Our Research

The Lamba Lab’s research focuses on the retina which is the main light-sensing region of the eye. The retina is subject to a variety of inherited and acquired degenerative conditions which lead to blindness due to loss of the light-sensing cells called photoreceptors. Like other regions of the CNS, loss of photoreceptors in the mammalian retina is not associated with any effective regeneration from resident cells. During his PhD and post-doctoral training, Dr. Lamba worked on developing and perfecting an approach towards pluripotent stem cell-based therapy for retinal degenerations due to photoreceptor cell loss (Lamba et al., PNAS 2006, Lamba et al., Cell Stem Cell 2009).

The Lab have been working on two broad areas: (a) feasibility and hurdles to photoreceptor replacement therapy and (b) modeling retinal degenerations in vitro.

Barriers to cellular integration

We and others have demonstrated morphological and functional integration of primary mouse photoreceptors, as well as hESC-derived retinal photoreceptors into the retinae of mouse models of retinal degeneration. However, the efficiency of integration is low, with transplanted cells representing less than one percent of all cells in the host retina. Enhancing integration capacity is thus critical towards development of successful therapies for vision loss. One of the key projects in the lab was to identify immune-modulatory factors that can promote a pro-repair retinal microenvironment which can contribute to regenerative success. Working in collaboration with Dr. Jasper’s lab which has expertise in Drosophila repair mechanisms, we identified and characterized an evolutionarily conserved immune-cell secreted immune-modulatory factor, MANF (Mesencephalic Astrocyte-derived Neurotrophic Factor). We show that MANF promotes alternative activation of the microglia and macrophages leading to a pro-repair phenotype in flies and in mice. Exogenous supplementation of recombinant MANF was neuroprotective in multiple mice models of retinal degeneration. More importantly, MANF supplementation promoted integration of exogenous mouse photoreceptors and improved functional integration in a degenerative host environment. This report was recently published in Science (Neves et al. Science 2016).
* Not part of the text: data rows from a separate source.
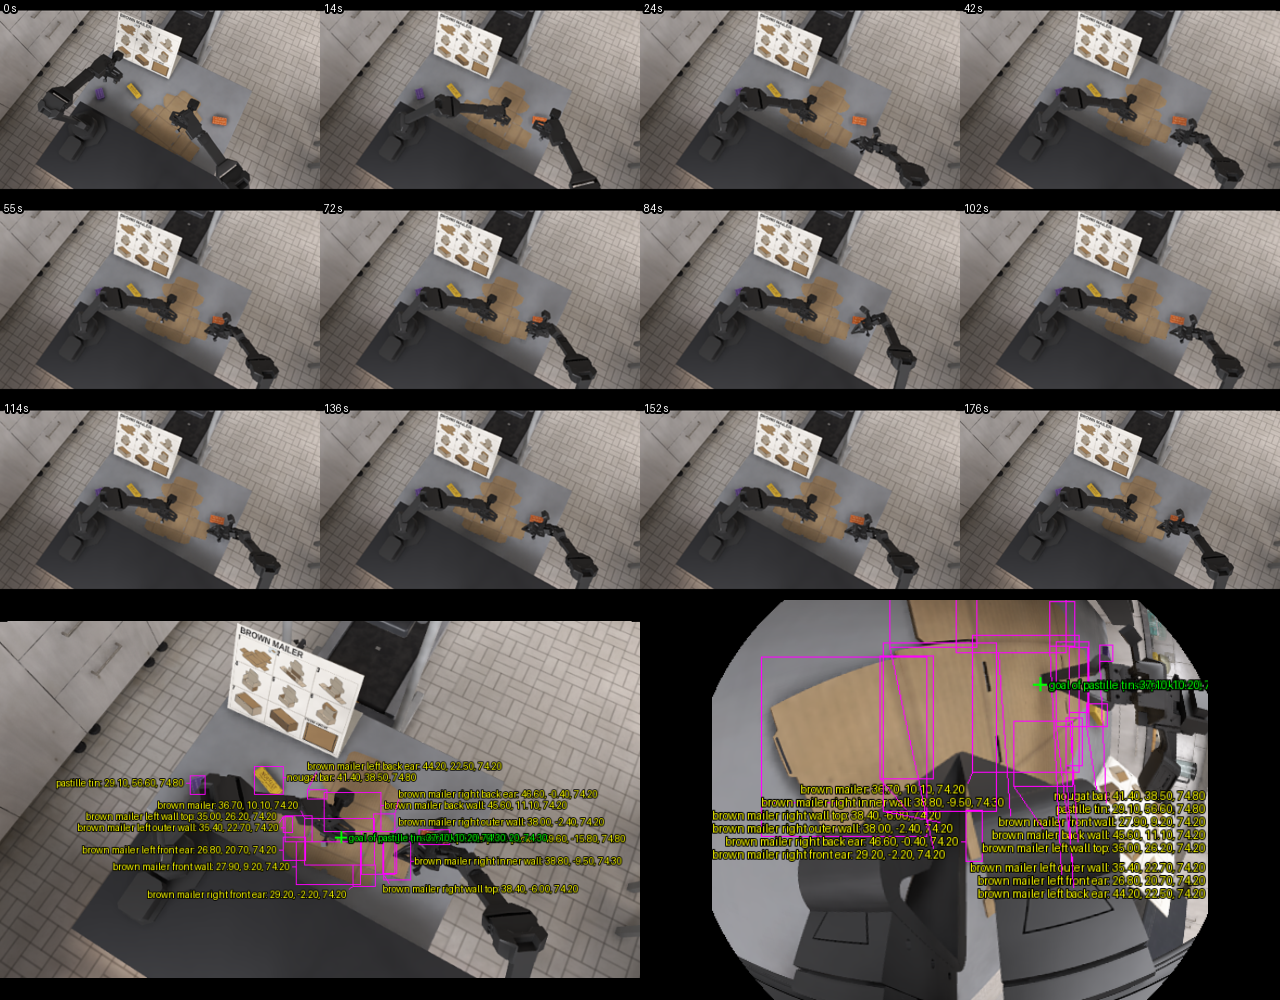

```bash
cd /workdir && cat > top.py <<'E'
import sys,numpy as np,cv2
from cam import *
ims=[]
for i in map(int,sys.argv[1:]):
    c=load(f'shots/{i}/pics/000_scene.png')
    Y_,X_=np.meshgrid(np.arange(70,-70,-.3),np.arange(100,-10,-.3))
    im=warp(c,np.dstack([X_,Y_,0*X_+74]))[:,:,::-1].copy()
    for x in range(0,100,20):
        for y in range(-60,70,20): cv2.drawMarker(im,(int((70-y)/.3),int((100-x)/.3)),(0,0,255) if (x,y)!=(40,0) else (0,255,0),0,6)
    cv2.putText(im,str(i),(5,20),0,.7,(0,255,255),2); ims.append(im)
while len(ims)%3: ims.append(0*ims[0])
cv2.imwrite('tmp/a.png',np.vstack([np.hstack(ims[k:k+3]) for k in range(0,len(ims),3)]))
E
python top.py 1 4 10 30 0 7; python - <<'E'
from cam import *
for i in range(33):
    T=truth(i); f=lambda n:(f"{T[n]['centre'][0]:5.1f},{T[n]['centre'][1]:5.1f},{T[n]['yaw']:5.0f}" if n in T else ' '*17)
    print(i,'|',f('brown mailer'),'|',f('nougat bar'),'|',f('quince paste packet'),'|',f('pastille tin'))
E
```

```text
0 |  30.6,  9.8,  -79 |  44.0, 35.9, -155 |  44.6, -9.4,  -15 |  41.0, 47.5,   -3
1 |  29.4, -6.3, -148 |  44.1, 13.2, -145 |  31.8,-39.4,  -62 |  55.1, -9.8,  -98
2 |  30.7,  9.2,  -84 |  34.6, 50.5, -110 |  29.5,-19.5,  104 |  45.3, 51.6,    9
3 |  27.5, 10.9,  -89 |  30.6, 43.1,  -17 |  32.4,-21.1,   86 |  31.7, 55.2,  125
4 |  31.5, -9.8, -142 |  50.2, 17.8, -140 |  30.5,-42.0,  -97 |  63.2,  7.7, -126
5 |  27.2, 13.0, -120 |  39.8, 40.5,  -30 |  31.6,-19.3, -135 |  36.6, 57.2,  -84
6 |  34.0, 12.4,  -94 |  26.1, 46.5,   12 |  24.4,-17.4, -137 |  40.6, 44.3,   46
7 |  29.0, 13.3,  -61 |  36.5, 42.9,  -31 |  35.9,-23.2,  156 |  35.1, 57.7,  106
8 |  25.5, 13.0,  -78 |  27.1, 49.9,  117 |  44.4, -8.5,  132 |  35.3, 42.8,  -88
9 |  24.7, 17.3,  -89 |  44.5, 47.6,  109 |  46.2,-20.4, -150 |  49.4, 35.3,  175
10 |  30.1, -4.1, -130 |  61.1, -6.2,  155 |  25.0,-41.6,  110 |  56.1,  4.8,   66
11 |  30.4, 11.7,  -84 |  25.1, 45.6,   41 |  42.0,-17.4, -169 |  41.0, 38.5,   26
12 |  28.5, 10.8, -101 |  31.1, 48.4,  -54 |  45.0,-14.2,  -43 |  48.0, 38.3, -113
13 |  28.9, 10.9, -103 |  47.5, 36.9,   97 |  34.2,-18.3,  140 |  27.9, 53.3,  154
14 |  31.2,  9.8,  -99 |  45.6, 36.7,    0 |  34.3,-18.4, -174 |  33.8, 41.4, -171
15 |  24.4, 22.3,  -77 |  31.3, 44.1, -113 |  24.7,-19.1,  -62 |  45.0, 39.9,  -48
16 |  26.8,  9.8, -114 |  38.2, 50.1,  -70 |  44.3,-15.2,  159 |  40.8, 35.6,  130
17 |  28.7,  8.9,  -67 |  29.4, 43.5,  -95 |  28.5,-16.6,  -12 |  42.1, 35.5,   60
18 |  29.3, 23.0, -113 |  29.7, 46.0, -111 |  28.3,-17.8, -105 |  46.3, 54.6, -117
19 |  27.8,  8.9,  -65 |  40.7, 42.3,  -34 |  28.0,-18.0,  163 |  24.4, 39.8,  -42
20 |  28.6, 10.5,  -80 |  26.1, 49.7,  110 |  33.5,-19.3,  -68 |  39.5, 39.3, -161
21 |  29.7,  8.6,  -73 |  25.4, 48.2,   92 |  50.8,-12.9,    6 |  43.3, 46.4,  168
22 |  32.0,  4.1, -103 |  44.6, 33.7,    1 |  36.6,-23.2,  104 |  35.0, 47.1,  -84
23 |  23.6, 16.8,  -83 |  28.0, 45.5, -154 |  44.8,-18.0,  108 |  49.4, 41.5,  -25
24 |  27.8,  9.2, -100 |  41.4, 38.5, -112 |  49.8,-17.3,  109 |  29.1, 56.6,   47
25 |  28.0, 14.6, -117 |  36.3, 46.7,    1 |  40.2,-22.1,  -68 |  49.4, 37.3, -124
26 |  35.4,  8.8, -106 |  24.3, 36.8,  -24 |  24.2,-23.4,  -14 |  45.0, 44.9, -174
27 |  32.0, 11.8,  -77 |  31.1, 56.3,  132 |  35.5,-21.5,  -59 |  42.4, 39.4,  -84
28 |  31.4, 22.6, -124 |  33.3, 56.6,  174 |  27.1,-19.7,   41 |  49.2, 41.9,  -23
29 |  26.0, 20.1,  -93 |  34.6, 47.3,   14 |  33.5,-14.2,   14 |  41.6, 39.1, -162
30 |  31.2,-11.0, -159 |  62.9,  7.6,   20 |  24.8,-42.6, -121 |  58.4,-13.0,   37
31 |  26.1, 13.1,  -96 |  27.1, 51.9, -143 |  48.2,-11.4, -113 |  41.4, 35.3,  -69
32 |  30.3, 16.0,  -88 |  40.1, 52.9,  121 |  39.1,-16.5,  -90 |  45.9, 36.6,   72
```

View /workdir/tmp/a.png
We have another project looking into cell rejection as a barrier to successful photoreceptor integration. Though the retina has classically been considered immune-privileged, recent reports suggest that this privilege may only be relative and get further compromised following retinal degeneration-associated inflammation and remodeling. Using mice lacking natural killer cells which are involved typically in transplant rejection, we show that human photoreceptor integration capacity can be significantly improved. This has also allowed us to now look at long-term functional integration. We observed restoration of light sensitivity in congenitally blind mice as far out as 9-months post injection. This report was recently published in Cell Stem Cell (Zhu et al. Cell Stem Cell 2016).

Future Directions: We are continuing our efforts to identify and break various critical barriers to effective integration of transplanted cells.

Disease Modeling in vitro and Drug Discovery Platform

One of the other major efforts in the lab has been to use human pluripotent stem cell-derived retinal tissue for modeling various aspects of diseases in vitro. Our initial efforts have been focused on Age-related macular degeneration (AMD). AMD is a multifactorial polygenic disease closely associated with chronic environmental stress and aging for which there are no effective treatments especially for the more common dry-form of the disease. One of the projects in the lab was to develop an in vitro chronic stress model using human pluripotent stem cells-derived retinal tissue to gain insight into stress signaling over weeks of oxidative stress. In the resulting manuscript, we show that the human stem cell system had distinct advantages over immortalized lines which have previously been used for such studies. We also identified dynamic changes in the effector response of the NRF2 signaling pathways and microRNA changes associated with it. Finally, we identified a small molecule partial-agonist of the pathway which was protective against oxidative stress damage (Garcia et al. IOVS 2015).

Future Directions: We are further continuing our efforts in disease modeling. We have ongoing projects using bioengineered scaffolds as well as new in-lab 3D printing technologies using custom generated hydrogel bioinks. We plan to use these approaches to look at inter-tissue interactions between the various layers in the eye including neural retina-RPE interactions and retina microglial/macrophage interactions. These combined with iPSC technologies to test cross-pathogenesis under diseased conditions will be a critical tool towards better disease models and provide better educated approaches towards therapies. Towards this, we are already working on proteomic and secretomic characterization of iPSC-retina following stress.

In addition, we have embarked on newer projects incorporating 3D retinal organoid systems. We are combining them with genome editing technologies using CRISPR/Cas9 to understand retinal development and create efficient 3D models for disease pathogenesis studies. Starting out with mouse embryonic stem cell-derived retina, we plan to move these technologies to human retinal 3D tissues as well to generate SNP-specific disease models.